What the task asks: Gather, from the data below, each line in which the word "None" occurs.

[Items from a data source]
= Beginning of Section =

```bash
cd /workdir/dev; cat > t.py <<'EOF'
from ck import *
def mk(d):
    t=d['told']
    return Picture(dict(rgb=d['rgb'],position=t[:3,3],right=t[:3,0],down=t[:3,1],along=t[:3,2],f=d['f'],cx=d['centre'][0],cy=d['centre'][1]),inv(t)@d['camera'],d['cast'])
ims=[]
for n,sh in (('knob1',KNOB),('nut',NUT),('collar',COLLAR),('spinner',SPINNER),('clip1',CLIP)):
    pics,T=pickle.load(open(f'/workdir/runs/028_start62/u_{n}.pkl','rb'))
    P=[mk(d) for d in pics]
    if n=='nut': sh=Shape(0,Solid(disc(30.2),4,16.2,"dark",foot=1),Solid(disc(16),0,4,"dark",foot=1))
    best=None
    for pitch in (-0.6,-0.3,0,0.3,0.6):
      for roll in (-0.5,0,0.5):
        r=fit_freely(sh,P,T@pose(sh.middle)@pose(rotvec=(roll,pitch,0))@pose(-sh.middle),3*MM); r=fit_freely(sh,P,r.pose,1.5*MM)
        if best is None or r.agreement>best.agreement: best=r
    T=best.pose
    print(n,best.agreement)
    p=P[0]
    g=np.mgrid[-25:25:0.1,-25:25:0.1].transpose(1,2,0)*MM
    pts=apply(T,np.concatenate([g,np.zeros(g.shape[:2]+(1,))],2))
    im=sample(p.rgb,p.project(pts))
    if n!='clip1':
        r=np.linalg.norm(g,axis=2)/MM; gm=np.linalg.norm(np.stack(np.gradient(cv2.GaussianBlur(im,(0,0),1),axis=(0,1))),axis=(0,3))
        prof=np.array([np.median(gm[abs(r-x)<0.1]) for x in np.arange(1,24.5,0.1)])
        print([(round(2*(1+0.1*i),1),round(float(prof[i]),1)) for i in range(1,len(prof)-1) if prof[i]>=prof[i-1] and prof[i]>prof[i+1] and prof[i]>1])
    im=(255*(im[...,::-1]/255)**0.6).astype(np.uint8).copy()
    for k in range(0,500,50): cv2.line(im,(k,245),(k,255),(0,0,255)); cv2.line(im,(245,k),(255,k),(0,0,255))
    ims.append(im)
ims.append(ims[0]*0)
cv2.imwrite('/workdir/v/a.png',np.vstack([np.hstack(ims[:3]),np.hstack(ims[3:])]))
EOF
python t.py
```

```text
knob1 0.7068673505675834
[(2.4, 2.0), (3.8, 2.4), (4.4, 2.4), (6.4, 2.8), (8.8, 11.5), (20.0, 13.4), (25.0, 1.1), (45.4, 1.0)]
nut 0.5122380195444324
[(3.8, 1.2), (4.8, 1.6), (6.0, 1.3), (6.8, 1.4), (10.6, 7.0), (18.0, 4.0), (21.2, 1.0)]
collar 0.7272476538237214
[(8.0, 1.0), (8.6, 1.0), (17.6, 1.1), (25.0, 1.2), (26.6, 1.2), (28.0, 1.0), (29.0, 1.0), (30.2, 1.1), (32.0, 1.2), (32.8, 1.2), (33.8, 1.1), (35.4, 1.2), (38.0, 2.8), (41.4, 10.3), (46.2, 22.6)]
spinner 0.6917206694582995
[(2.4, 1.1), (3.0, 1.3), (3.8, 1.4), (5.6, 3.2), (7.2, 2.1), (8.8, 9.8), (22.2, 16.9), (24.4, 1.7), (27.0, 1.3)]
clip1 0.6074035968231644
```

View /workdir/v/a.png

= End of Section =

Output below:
    best=None
        if best is None or r.agreement>best.agreement: best=r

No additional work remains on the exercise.